12. Are you a conservative in your writing and stick with traditional ideas for your characters and plots or do you like to go beyond the norm and toss in the unexpected and why?
I like to go against the norm and to create characters that don't fit the mold. Whenever I read fiction, I like to find characters that I can identify with, or in other words, characters that are flawed but are inherently good like antiheroes.

13. Do you need quiet when you write, listen to music, or have the TV on and family around?
I prefer it to be quiet, but I can write with noise going on around me.

14. Have you experienced the "dreaded" writer's block and how did you deal with it?
I don't believe in writer's block. Like Robert B. Parker said, I think that writer's block is another word for lazy. Whenever I get stuck on a story, I put it aside and work on something else. I've found that letting something simmer in my subconscious for a short period allows me to return to it with a clear mind.

15. Who is your favorite fictional character that you have created?
The protagonist of OUTLAW, Wesley Quaid, is my favorite character because for me, writing an antihero is a lot of fun. Instead of being limited by the moral absolutes that the traditional hero an villain stories require, I find that writing an antihero allows me to explore the gray areas of morality.

16. Who is your favorite fictional character that someone else created?
William Tell Sackett by Louis L'Amour. There was a lot of the loner aspect of Tell Sackett that I found myself identifying with as a young man.

17. Do you address "modern" issues in Westerns? Racism. Feminism. Downs Syndrome. Mental disabilities. Genetic disorders. Sociopathy. Immigrant questions. Brutality. Pedophilia. Any more?
I have addressed racism and bullying in a couple of my most recently published stories, "Day of Reckoning," and "Sixguns and Pitchforks," that were published in online magazines.

18. Have you found that being able to self publish through Kindle and Nook, that you find yourself writing more of what you want rather than what the agent, editor, and publisher wants?
Apart from my short stories published in print journals and online magazines, I have always self published, so I've never had to deal with having anyone else tell me what to write.

19. Do you make a living writing? If not, what is your day job?
I don't yet make my living from writing, but that is a goal that I am striving toward. In the meantime, I work as a meat cutter in a grocery store.

20. What are you writing right now?
I'm working on a series of short stories that is a sequel of sorts to my latest release, OUTLAW. I will be publishing them as a collection the first part of next year.

21. What do you plan to write in the future?
I'll always be writing Westerns because I think the potential of the genre is endless.

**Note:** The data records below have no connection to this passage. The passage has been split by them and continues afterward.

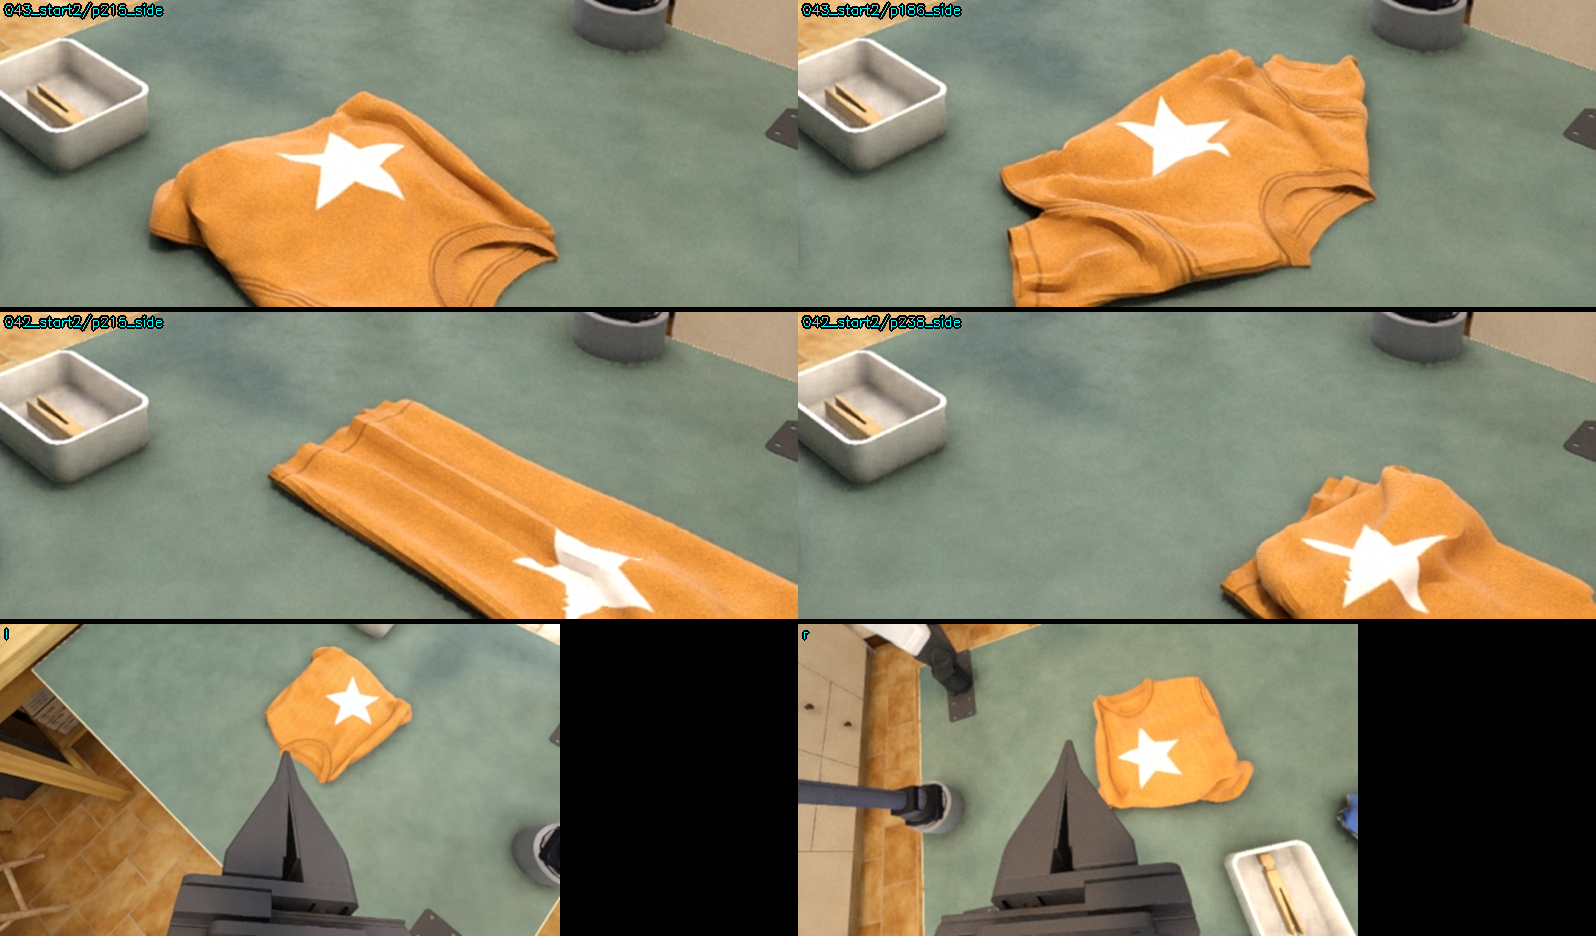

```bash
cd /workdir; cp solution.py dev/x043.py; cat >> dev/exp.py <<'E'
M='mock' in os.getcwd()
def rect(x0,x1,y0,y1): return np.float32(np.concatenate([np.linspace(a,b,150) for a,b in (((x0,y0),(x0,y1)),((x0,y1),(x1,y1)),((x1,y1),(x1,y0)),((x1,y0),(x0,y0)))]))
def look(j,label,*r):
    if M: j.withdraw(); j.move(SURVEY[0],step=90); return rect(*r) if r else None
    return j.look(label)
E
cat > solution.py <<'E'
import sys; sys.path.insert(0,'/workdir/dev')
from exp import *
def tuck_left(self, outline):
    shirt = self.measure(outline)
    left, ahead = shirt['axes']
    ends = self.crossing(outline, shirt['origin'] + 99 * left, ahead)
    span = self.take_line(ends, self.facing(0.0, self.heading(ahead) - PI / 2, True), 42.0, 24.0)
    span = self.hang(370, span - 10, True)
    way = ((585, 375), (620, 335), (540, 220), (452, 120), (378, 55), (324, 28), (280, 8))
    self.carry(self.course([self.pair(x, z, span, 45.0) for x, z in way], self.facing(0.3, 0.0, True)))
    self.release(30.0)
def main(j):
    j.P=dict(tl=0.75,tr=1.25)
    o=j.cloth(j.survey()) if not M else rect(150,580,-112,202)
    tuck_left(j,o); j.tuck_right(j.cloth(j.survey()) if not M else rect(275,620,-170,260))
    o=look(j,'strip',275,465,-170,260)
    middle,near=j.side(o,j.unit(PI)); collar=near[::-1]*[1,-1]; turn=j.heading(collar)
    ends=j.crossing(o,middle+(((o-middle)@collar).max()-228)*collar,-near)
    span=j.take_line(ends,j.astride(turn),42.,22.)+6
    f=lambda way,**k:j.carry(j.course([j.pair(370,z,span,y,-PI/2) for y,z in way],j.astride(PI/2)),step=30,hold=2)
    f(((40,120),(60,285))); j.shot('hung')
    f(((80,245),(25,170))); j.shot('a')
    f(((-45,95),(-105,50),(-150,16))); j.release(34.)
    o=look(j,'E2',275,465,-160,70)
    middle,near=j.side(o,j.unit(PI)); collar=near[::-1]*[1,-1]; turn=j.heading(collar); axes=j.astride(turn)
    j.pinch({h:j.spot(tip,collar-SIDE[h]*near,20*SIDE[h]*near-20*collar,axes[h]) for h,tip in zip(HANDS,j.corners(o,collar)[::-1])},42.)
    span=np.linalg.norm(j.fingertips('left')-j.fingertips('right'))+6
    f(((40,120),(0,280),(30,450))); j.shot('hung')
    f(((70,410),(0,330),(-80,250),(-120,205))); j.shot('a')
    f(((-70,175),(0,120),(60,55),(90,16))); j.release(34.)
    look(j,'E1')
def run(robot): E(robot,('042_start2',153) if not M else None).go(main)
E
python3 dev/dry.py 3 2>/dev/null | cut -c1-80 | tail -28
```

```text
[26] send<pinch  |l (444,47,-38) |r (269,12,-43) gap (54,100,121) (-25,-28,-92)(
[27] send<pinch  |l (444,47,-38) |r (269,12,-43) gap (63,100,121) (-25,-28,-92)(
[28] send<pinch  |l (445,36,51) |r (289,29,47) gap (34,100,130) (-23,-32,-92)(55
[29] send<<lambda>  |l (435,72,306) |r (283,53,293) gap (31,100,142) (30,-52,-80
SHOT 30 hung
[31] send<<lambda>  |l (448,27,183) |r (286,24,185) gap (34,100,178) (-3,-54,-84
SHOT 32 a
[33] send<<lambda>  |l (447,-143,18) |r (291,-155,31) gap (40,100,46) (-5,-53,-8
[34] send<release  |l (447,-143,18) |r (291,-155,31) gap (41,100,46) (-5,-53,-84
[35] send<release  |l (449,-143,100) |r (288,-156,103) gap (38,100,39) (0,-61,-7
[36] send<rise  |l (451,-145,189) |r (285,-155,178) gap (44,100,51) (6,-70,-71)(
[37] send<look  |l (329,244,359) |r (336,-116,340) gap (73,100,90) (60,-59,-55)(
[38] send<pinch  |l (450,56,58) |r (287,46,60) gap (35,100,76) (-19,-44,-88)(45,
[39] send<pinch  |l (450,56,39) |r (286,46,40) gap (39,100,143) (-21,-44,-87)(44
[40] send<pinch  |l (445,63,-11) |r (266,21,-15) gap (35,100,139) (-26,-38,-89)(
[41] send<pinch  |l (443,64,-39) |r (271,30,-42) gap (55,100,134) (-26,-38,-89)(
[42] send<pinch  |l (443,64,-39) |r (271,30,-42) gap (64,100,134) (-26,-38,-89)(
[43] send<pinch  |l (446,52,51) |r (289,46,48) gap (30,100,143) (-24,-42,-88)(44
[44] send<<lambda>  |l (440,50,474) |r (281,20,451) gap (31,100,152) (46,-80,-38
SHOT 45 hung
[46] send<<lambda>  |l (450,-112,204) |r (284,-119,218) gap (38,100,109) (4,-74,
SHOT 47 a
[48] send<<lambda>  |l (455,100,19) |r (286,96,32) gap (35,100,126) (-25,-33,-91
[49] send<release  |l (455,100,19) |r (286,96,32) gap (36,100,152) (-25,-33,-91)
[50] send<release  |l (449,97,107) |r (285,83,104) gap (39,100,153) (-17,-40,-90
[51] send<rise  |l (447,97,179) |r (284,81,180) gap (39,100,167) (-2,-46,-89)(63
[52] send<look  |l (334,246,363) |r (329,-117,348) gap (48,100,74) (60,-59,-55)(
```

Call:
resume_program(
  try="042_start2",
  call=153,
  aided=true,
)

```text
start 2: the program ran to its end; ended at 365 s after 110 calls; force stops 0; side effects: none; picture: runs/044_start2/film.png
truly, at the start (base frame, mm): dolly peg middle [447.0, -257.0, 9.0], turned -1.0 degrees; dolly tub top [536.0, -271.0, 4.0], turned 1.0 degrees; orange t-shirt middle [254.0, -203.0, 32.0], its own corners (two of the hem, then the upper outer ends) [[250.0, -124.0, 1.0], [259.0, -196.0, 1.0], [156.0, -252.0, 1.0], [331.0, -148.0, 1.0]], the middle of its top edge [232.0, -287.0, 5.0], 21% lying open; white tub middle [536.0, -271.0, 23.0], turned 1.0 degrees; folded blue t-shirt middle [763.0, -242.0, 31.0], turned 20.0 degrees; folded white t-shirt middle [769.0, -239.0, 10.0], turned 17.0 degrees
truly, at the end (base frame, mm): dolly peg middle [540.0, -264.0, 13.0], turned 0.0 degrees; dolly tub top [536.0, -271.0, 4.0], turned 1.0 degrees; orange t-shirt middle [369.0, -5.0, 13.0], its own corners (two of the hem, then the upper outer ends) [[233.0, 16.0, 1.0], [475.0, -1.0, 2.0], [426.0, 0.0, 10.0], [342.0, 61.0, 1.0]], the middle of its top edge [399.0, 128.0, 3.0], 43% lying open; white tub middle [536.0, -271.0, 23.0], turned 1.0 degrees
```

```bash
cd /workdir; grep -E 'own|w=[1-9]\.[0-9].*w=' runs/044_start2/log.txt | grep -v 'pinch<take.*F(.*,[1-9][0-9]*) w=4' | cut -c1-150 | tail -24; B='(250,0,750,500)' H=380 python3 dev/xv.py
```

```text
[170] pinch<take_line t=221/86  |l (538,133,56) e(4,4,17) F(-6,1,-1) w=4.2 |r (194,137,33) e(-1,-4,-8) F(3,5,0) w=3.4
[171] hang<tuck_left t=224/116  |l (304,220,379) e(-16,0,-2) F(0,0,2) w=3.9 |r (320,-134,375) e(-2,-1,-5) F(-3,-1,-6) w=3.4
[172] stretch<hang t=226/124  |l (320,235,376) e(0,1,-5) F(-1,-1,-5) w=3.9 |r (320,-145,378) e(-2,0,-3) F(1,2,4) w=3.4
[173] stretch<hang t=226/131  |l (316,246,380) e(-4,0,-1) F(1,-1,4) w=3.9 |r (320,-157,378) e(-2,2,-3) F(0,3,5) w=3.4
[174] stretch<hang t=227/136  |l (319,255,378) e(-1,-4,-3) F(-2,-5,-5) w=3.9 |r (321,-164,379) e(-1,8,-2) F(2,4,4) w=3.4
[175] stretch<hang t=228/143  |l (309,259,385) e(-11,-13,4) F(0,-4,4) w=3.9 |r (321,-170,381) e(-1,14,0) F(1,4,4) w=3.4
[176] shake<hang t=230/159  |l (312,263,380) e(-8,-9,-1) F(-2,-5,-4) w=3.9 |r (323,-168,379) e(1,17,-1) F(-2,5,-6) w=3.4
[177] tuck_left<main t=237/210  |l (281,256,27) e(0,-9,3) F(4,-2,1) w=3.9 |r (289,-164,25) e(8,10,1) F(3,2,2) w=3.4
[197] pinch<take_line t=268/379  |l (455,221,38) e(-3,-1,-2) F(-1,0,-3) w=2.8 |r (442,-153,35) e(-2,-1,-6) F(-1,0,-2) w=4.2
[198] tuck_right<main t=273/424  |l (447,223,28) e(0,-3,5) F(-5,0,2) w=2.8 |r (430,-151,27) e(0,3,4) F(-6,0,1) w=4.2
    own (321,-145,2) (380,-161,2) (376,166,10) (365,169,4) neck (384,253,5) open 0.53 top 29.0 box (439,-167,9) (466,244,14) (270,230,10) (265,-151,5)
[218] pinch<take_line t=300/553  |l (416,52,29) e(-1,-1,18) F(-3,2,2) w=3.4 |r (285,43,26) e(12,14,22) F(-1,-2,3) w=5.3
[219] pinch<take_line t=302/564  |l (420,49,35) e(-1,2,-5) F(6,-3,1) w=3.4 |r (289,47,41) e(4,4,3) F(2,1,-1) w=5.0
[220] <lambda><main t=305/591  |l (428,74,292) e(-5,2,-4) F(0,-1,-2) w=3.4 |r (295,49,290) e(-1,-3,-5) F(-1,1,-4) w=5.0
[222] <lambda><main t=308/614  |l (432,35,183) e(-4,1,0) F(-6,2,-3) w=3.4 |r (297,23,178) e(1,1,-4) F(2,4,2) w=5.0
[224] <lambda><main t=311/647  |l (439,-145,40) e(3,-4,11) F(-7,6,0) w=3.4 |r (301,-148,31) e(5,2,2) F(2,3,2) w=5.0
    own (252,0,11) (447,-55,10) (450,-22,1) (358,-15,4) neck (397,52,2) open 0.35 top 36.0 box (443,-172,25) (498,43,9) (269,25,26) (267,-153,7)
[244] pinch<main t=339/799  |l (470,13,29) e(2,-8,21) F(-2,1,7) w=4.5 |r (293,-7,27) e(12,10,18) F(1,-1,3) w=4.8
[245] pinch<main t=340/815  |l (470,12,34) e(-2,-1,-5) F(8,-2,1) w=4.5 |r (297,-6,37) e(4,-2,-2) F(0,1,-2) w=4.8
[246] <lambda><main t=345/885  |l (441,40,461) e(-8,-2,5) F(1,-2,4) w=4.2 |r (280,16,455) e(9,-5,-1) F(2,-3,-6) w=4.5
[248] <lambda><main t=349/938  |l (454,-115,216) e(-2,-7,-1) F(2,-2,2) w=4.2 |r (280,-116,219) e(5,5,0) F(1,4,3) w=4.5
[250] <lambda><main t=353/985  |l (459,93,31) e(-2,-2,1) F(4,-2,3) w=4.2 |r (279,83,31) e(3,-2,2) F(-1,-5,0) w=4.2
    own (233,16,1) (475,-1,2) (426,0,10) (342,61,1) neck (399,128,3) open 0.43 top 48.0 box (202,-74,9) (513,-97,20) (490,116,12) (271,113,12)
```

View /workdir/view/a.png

22. What made you decide to write Western fiction?
I decided to write Western fiction because I've always loved reading Westerns. I always said that I was born in the wrong century and writing allows me to go back in time and live vicariously through my characters.

4 comments:

Jacquie Rogers said...

Nice interview, Matt. I'm a LL fan, too. Also a Wesley Quaid fan. Wonder if that guy's gonna hook up with an ornery female some day.

Michael Newton said...

Must agree concerning the final sequence of "Unforgiven." Second only to the ending of "The Wild Bunch," IMO.

Ron Scheer said...

Look at it this way, Matt. You were born in the right century for all your readers. Stick with us, OK?

Cheryl Pierson said...

Great interview, Matt! I was glad to learn more about you. I totally agree about writers' block. Of course, a lot of my clients and students think I'm overly harsh... LOL Loved all the LL books--that's one of my fond memories--as an adult I discovered them and as I read them I passed them to my dad to read. He got to where he was reading them faster than I was, so I gave him all of the ones I'd bought and he read them first, then gave them back to me. We had many conversations about LL's characters and plots, and both of us enjoyed them.